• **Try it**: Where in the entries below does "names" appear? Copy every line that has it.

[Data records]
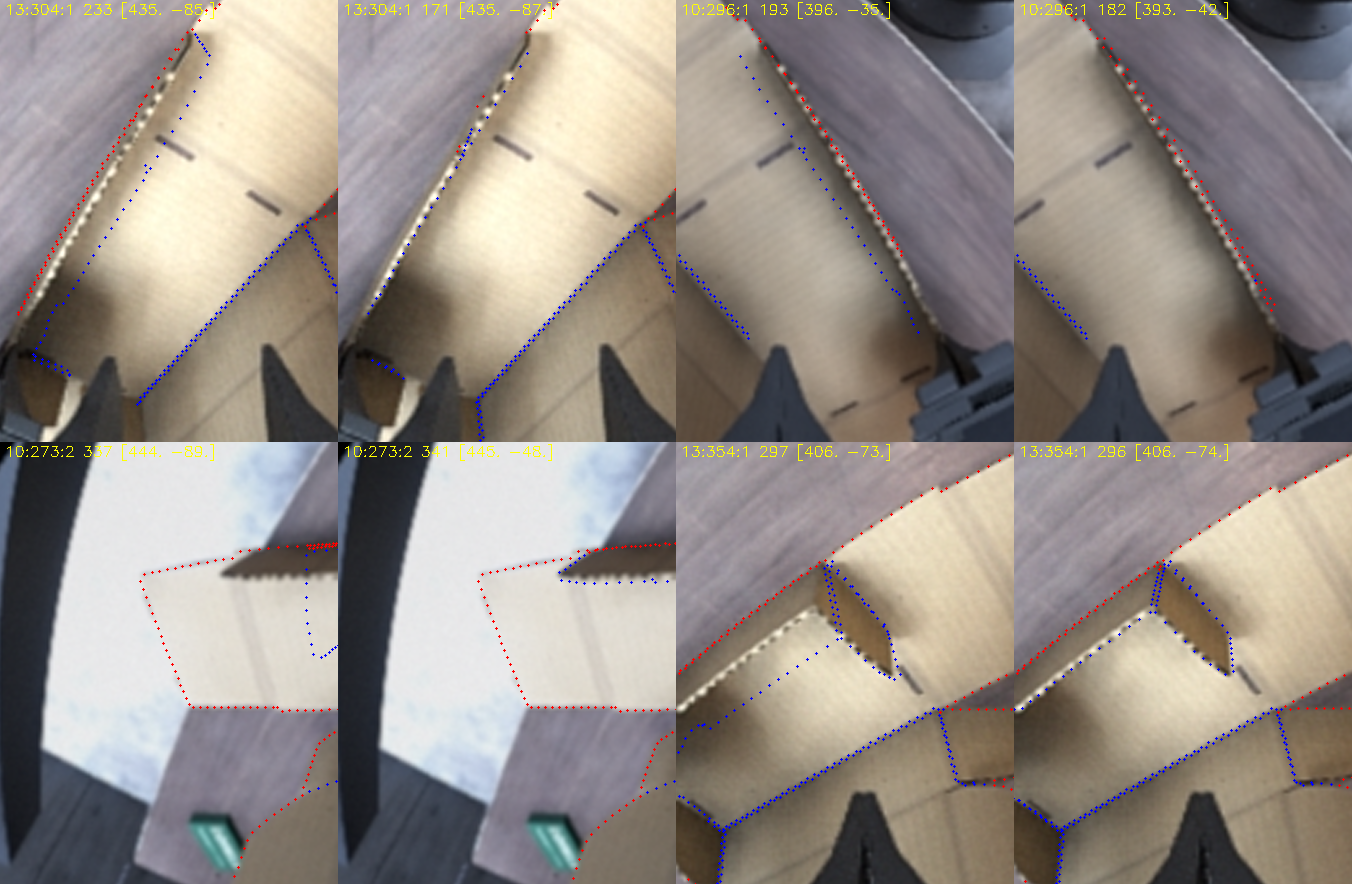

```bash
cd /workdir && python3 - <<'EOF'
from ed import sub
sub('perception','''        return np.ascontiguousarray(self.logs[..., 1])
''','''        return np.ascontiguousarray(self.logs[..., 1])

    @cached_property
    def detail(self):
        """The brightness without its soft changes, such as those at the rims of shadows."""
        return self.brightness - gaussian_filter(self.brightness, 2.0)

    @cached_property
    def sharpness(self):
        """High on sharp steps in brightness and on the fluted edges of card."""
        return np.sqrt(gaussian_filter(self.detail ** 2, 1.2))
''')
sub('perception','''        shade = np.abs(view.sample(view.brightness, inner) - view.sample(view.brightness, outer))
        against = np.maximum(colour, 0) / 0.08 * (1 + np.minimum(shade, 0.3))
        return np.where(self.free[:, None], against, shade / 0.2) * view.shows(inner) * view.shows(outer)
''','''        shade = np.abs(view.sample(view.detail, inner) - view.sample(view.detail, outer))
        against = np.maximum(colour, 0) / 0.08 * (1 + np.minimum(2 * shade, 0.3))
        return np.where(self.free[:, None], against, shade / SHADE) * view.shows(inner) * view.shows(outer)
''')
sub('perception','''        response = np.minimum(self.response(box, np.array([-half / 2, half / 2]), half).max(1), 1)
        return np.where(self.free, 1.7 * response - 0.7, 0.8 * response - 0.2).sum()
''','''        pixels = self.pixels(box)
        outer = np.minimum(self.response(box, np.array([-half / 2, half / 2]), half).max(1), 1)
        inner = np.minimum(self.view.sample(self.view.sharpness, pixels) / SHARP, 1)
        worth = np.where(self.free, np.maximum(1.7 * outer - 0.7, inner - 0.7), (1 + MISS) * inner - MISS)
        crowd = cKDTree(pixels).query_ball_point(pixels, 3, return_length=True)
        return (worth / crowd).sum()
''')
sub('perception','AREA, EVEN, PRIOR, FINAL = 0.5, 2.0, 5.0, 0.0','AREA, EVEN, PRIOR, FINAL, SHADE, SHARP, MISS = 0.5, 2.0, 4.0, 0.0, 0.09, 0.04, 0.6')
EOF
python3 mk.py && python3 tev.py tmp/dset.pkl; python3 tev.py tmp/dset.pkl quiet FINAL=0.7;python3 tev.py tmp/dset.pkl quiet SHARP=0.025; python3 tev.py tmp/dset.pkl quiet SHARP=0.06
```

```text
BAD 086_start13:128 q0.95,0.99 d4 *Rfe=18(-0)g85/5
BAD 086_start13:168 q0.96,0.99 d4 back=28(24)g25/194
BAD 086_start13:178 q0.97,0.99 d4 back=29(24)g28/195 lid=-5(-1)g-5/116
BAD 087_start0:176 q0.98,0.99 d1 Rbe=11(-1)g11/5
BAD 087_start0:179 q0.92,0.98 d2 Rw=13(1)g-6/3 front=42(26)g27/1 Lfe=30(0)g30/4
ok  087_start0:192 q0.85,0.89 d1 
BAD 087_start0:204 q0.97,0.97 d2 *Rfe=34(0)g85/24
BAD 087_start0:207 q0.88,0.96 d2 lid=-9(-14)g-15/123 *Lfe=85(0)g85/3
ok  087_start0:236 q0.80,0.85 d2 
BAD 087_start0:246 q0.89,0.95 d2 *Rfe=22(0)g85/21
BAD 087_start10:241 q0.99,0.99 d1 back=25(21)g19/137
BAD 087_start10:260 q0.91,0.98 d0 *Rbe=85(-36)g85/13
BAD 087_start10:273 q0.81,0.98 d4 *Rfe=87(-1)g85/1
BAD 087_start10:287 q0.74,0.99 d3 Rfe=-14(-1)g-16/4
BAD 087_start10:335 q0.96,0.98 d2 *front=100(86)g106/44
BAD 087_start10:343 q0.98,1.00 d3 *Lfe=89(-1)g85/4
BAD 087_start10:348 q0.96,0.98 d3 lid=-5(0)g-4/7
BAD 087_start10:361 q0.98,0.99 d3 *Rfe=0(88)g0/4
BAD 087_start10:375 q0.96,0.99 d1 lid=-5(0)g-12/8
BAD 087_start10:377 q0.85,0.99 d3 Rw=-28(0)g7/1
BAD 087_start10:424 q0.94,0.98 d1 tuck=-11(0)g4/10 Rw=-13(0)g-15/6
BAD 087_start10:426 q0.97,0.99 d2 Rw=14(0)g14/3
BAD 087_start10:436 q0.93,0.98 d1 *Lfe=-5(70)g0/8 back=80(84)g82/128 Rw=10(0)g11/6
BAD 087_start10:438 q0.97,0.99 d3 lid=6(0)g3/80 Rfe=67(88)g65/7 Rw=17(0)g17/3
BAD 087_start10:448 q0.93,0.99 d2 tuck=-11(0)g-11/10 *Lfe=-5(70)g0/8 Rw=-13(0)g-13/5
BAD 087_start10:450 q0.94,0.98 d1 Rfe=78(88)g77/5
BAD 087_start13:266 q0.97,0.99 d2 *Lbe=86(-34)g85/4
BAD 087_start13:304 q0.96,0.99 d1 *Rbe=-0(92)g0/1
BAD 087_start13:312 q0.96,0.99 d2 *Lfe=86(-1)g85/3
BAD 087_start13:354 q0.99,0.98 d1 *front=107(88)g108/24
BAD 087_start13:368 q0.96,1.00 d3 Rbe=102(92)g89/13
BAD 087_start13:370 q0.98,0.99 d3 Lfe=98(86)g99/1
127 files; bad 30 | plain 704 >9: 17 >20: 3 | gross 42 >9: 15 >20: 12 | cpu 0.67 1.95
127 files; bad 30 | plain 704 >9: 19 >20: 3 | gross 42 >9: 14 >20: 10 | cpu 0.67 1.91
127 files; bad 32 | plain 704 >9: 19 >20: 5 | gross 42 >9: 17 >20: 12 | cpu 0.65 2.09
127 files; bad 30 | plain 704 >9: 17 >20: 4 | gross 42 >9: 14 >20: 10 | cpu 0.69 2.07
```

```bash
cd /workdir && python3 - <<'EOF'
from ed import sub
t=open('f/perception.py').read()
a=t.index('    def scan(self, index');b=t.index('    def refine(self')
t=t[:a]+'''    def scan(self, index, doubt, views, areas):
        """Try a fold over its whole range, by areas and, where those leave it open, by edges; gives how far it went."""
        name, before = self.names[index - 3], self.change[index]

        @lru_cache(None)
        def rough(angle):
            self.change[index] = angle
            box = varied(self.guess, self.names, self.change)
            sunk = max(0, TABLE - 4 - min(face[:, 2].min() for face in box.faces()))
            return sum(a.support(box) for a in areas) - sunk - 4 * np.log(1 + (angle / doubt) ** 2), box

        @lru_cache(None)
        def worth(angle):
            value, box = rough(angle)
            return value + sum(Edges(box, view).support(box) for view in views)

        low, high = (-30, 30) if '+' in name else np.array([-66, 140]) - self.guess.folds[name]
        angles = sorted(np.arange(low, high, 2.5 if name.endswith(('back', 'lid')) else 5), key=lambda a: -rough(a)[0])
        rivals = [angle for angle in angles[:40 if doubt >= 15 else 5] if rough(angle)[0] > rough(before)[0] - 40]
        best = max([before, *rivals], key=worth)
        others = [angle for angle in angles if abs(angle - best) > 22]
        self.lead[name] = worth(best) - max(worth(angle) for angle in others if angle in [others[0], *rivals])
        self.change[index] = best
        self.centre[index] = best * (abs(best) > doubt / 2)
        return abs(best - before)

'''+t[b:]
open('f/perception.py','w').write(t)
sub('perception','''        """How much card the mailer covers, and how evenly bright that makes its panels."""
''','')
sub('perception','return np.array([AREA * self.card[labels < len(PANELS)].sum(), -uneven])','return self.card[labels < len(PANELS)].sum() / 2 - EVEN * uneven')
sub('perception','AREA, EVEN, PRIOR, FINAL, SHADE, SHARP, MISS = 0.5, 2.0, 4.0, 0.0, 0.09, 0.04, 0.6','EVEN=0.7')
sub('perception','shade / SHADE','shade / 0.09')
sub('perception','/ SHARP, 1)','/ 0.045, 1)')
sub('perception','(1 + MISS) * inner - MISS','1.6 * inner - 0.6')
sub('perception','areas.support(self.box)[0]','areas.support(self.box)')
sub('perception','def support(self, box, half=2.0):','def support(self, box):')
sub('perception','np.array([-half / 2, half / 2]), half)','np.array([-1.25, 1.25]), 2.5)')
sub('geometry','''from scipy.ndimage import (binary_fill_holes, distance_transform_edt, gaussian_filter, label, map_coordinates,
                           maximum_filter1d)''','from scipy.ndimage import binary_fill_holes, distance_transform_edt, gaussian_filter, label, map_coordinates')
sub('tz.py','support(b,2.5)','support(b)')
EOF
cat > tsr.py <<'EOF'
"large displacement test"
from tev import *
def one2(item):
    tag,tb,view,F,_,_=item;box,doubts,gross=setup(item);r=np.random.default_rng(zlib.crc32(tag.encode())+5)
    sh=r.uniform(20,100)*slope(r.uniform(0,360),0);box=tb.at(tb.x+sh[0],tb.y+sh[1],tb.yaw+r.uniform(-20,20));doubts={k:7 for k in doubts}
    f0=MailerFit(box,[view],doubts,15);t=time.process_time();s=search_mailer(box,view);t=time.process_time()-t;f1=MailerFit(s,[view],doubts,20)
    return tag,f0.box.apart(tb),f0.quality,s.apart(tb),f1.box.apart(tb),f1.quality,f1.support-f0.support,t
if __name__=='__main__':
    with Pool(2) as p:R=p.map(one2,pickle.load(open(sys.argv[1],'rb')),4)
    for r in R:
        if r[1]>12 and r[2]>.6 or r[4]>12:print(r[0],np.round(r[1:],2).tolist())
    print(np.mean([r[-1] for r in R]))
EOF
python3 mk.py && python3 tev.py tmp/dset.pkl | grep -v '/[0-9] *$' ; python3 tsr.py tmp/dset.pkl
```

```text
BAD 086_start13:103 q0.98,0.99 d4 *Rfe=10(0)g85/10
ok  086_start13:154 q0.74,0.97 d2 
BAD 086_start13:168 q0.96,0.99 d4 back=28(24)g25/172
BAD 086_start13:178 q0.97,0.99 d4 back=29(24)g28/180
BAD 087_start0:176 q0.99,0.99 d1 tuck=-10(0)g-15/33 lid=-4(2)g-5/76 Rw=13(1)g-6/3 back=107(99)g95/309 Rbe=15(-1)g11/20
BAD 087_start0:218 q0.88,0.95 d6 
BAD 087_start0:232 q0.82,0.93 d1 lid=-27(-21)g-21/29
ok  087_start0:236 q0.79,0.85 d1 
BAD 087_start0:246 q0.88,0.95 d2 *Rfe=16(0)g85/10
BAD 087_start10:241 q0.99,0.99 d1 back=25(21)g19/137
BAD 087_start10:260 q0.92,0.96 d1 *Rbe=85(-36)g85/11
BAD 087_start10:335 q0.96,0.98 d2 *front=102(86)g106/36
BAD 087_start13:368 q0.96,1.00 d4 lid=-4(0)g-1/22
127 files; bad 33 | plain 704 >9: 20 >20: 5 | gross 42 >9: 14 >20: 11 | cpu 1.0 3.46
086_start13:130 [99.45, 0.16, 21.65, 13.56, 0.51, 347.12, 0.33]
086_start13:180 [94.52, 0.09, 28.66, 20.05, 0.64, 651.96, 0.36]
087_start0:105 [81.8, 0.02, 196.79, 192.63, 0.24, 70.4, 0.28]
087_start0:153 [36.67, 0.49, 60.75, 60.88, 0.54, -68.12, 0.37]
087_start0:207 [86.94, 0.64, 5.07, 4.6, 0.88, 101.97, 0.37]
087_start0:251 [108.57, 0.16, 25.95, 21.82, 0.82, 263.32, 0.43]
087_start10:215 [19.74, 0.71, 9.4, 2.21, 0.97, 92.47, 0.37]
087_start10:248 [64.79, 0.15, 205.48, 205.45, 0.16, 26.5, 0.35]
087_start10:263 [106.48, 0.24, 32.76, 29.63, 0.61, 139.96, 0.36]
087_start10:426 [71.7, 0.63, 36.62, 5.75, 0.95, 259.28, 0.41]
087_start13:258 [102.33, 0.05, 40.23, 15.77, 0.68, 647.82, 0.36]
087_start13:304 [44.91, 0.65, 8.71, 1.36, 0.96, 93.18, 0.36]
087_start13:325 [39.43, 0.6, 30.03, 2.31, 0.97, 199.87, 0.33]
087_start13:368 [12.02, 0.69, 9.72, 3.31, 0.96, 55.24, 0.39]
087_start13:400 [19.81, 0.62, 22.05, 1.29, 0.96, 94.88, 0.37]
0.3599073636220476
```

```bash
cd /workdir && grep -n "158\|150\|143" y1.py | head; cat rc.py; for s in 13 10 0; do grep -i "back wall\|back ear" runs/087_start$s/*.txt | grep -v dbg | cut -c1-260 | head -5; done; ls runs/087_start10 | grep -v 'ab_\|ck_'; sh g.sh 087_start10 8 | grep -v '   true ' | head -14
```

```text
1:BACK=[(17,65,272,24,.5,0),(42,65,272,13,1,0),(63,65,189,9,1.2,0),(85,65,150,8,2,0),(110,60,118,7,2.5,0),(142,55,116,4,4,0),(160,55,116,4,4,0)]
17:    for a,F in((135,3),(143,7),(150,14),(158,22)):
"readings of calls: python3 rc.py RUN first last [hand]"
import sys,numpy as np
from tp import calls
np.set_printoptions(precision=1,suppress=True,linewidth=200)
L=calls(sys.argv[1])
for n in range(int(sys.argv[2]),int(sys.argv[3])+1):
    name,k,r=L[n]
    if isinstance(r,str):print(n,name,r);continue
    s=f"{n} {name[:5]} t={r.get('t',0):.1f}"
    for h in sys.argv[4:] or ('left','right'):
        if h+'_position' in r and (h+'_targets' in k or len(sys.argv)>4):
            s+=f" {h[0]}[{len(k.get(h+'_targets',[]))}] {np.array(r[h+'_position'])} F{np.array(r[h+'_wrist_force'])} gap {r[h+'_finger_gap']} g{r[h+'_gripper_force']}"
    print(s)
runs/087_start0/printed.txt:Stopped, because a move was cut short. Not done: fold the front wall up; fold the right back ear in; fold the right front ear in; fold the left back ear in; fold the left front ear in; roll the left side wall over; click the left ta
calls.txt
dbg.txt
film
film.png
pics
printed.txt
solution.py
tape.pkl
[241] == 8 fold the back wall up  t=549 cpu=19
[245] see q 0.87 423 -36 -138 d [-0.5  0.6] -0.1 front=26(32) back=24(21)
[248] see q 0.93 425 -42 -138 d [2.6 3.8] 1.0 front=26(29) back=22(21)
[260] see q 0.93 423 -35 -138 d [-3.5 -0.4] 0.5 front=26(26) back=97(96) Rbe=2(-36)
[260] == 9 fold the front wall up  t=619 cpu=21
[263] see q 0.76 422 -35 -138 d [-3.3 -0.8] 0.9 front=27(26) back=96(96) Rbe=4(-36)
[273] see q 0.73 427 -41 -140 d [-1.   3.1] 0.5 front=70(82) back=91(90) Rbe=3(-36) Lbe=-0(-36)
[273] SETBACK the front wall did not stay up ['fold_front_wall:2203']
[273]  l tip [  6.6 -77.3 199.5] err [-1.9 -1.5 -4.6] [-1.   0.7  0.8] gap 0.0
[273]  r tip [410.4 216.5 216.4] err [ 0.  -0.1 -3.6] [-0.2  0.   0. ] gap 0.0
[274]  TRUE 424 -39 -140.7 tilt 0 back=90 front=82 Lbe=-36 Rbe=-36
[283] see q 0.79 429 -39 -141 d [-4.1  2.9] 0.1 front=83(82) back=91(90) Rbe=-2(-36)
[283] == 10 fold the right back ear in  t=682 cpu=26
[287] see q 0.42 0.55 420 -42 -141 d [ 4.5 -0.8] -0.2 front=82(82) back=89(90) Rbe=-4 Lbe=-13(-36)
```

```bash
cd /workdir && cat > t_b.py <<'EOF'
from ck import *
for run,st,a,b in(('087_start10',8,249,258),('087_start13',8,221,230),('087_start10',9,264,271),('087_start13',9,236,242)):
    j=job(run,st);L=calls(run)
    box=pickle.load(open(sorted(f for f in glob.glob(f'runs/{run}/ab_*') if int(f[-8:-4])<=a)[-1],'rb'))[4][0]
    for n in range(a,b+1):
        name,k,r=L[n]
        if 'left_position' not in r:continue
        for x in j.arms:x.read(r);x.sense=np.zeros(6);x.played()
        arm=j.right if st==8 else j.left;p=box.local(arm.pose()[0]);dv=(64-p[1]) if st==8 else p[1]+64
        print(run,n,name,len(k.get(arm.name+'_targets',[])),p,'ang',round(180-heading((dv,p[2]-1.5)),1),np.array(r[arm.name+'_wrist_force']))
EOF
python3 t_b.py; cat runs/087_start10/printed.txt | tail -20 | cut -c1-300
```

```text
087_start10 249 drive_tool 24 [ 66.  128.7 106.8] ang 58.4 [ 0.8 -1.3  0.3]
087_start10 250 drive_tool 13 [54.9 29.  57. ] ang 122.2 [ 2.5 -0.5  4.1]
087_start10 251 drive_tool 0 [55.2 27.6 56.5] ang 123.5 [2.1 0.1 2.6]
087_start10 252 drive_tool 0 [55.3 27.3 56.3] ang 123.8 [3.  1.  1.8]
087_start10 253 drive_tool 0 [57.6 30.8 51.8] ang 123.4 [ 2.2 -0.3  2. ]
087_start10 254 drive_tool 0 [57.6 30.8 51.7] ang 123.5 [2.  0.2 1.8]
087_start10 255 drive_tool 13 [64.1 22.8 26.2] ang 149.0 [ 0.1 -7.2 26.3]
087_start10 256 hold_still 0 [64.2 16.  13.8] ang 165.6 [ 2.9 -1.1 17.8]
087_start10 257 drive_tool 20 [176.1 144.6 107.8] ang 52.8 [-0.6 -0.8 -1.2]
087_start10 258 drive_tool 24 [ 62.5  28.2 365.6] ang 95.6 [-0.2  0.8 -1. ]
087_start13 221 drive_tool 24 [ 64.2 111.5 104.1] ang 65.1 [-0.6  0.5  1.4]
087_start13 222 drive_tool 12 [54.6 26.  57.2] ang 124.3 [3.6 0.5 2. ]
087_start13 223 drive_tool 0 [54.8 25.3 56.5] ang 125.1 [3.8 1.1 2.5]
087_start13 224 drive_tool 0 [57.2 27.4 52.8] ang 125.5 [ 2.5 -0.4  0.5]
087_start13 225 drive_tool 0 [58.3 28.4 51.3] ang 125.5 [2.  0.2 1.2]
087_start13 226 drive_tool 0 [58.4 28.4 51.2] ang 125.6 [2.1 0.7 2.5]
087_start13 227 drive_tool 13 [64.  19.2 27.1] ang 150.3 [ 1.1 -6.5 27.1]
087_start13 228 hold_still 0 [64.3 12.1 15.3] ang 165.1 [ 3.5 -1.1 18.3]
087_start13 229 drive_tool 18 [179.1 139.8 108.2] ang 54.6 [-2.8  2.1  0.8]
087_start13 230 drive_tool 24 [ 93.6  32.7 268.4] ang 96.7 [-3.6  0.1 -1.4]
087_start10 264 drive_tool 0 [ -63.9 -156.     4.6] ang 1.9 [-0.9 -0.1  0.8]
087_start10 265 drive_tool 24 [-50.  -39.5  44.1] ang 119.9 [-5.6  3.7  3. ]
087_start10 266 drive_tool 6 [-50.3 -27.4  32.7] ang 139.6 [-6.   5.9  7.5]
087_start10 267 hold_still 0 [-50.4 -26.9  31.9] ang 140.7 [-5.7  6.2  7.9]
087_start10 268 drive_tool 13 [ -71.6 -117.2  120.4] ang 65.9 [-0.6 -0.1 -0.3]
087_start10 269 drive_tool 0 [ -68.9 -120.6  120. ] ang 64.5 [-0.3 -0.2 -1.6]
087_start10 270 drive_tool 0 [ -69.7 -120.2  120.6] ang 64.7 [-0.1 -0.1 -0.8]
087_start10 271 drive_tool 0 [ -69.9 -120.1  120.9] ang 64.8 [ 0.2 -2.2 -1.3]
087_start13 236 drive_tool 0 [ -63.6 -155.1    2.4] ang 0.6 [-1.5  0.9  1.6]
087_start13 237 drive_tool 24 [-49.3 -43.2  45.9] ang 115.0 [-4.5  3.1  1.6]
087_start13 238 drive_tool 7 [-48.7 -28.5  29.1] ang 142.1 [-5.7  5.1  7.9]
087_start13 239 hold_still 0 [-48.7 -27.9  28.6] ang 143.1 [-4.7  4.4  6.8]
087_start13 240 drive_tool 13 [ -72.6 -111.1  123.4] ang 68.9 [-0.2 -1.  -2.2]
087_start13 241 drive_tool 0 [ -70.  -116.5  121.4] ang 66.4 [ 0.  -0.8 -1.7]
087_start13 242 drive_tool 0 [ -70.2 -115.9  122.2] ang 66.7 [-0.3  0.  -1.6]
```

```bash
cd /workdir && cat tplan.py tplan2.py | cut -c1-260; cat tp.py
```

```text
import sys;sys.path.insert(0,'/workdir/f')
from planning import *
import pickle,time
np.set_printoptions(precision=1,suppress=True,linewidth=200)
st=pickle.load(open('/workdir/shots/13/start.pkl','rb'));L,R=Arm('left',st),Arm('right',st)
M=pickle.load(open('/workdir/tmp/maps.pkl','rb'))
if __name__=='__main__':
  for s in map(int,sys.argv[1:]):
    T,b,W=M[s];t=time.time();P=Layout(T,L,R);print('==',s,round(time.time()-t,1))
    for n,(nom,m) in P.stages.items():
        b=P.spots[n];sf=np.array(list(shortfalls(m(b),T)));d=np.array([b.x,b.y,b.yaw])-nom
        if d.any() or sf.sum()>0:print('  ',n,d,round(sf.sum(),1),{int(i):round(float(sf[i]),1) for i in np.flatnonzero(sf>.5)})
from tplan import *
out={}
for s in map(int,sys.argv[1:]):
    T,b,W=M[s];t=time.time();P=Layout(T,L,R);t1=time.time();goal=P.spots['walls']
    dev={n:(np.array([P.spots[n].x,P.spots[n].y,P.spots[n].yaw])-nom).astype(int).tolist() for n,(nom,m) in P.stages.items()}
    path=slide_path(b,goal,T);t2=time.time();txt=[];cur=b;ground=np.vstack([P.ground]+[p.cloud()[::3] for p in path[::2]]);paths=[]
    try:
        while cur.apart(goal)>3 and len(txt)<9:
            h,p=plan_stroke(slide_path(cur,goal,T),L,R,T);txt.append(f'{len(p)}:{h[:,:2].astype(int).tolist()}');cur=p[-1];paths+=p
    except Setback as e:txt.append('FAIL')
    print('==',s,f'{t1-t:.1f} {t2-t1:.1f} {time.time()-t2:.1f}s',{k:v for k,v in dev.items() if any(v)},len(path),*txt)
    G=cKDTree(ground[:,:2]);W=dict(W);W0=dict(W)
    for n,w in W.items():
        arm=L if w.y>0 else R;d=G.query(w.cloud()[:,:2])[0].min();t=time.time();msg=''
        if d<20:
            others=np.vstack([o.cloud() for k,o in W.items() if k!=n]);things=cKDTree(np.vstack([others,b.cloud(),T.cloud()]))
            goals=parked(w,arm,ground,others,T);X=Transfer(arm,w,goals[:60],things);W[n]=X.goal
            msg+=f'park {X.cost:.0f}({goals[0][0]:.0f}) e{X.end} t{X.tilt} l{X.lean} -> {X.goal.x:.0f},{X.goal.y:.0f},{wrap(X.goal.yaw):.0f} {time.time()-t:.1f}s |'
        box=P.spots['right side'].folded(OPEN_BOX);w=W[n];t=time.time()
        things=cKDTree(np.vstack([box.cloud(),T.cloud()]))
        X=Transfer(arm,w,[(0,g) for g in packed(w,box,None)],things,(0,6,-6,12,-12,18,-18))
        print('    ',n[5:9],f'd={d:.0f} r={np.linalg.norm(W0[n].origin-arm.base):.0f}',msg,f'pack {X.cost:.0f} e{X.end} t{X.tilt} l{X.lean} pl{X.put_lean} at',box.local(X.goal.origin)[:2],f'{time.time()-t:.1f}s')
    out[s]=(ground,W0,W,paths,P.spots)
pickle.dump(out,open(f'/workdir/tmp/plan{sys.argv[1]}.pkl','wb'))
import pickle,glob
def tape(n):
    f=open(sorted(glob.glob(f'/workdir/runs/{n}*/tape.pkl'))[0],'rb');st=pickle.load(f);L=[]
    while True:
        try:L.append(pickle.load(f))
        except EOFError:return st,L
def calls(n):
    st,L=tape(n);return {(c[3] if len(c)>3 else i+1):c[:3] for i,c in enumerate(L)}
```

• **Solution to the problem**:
        name, before = self.names[index - 3], self.change[index]
            box = varied(self.guess, self.names, self.change)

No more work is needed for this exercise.